Christie, Fiorina dismiss Republican debate concerns
By Jeremy Diamond and Tom LoBianco
Chris Christie and Carly Fiorina dismissed concerns from their Republican opponents about the debate format Monday, but South Carolina Sen. Lindsey Graham said the candidates need to have a say as Republicans look for a path forward after Wednesday's debate.
Christie said Monday that while the moderators of the last GOP presidential debate did a poor job, he and his fellow Republican candidates should not get to control the debate format. The New Jersey governor, whose most memorable moment in the CNBC debate came as he slammed the moderators for asking about fantasy football, took to the airwaves to suggest that he wasn't concerned about the handling of the debates.

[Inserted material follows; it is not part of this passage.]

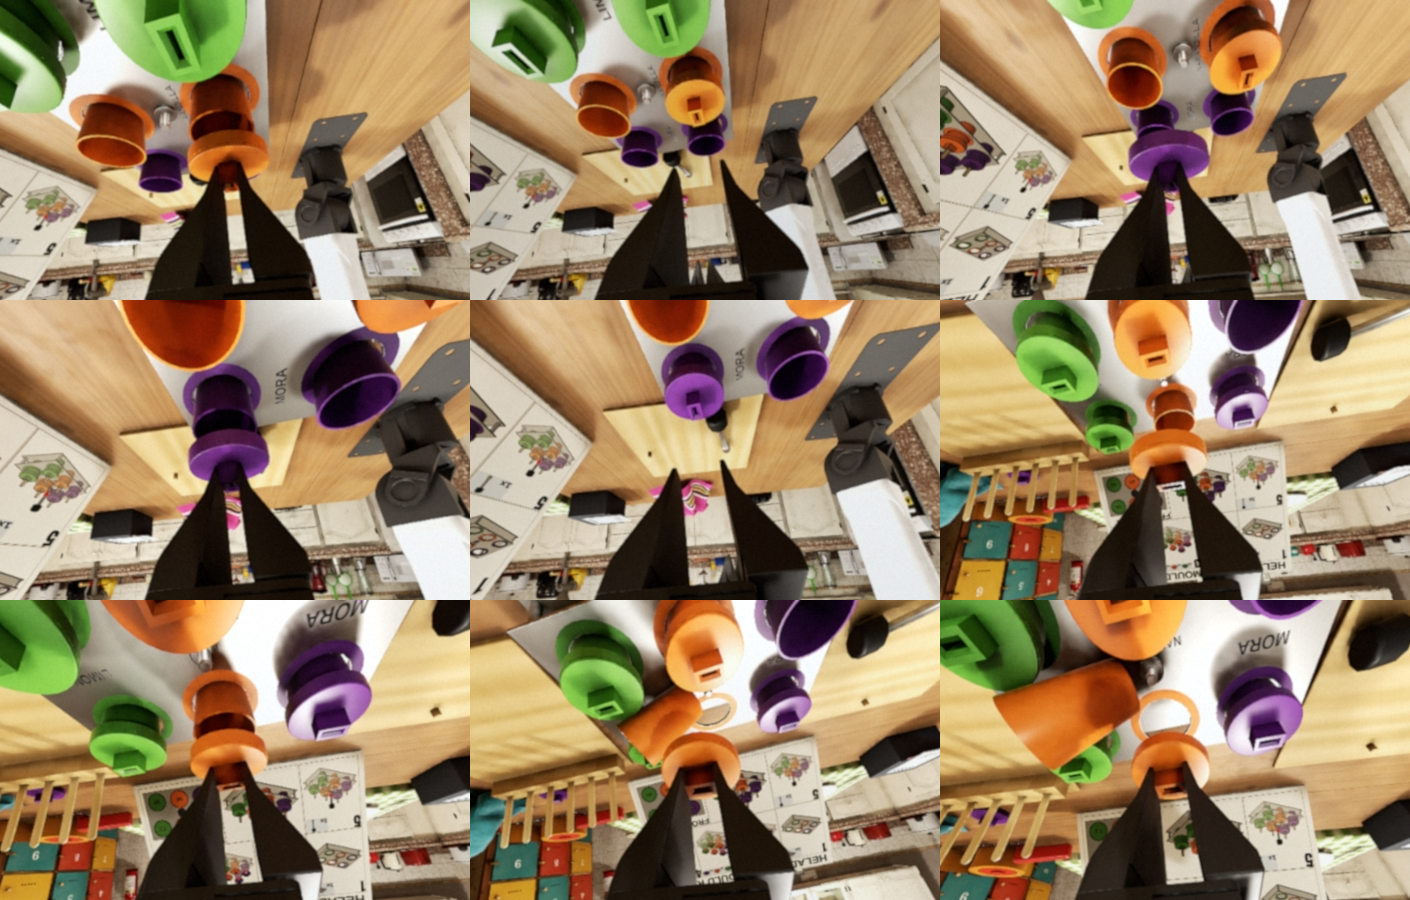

While representatives from the GOP presidential campaigns met Sunday evening to discuss ways to reform the debate process, Christie said debate negotiations should stay in the hands of the Republican National Committee.
"That doesn't mean that I want us, the candidates, controlling the debate, the format and having everybody negotiate. We'll never agree," Christie said on CNN's "New Day," referring to the RNC's decision to cancel an upcoming NBC/Telemundo-sponsored debate. "The RNC has done a good job on this. They took steps against NBC when they felt they had gotten out of line. I think we should allow the RNC to continue doing what they're doing."
Christie criticized CNBC moderator John Harwood for treating the debate like "an interview," but said the adversarial forum still shed light on the candidates.
"The third debate wasn't awful. A lot of the questions were bad, but you know what you learned a lot about those candidates on that stage too -- how you can handle going back and forth," Christie said. "The presidency is almost never scripted, so we shouldn't have those debates scripted either."
Fiorina, the former Hewlett-Packard CEO, said she was not at candidate debate meeting Sunday night and dismissed concerns from her opponents.
"I wasn't there, my campaign wasn't there. We're here in Iowa talking to voters instead of being in D.C, talking about debates," Fiorina said on Fox News' "Fox and Friends." "We've had no trouble negotiating with networks and my policy remains what it's always been: I'll debate anyone, anytime, anywhere. We need to understand that the media is not going to be fair."
However, Graham is one of the candidates who said he would like to see some changes to the debates. First up for him would be getting off the "undercard" stage and splitting the candidates evenly among two stages.
"When a million and a half people watch the first debate, and 14 million watch the second, your ability to break out is fairly limited," Graham told CNN's Alisyn Camerota on "New Day" Monday. "When you're called the 'undercard candidate' it sort of puts you in a different spot, too. I don't think I'm an undercard candidate."
The RNC acted quickly in the wake of last Wednesday's debate to assuage candidate concerns -- Chairman Reince Priebus sent a letter to NBC Friday announcing the suspension of their February debate and the RNC replaced lead debate negotiator Sean Spicer with Sean Caircross Sunday, shortly before the campaigns' debate meeting.
But Graham said there are some fundamental problems with the debates.
"We have too many, people on one stage and too few on the other," Graham said Monday. "I don't mind being asked hard questions and challenging questions, I think some of the questions have been downright silly and this thing has gone on too long, the second debate went on too long, the last debate was just a complete food fight. So we're trying to take control of the process. And Reince Priebus is a good friend, my beef is not with him."
Sen. Ted Cruz said over the weekend that he wants Republicans to moderate the debates instead of journalists. But Former New York Gov. George Pataki, whose campaign staff was at the meeting, said he doesn't think politicians should be controlling the questions.
Pataki, who has toiled on the "undercard" stage with Graham and others at the back of the pack, was optimistic about the chances for a new debate format.
"I don't know if the process is a good thing, but I think the product can't help but be a better thing -- because it was a disaster where you had these gotcha questions and you just don't have time to lay out a serious positions," Pataki told CNN's Carol Costello on "Newsroom". "I hope that it does change."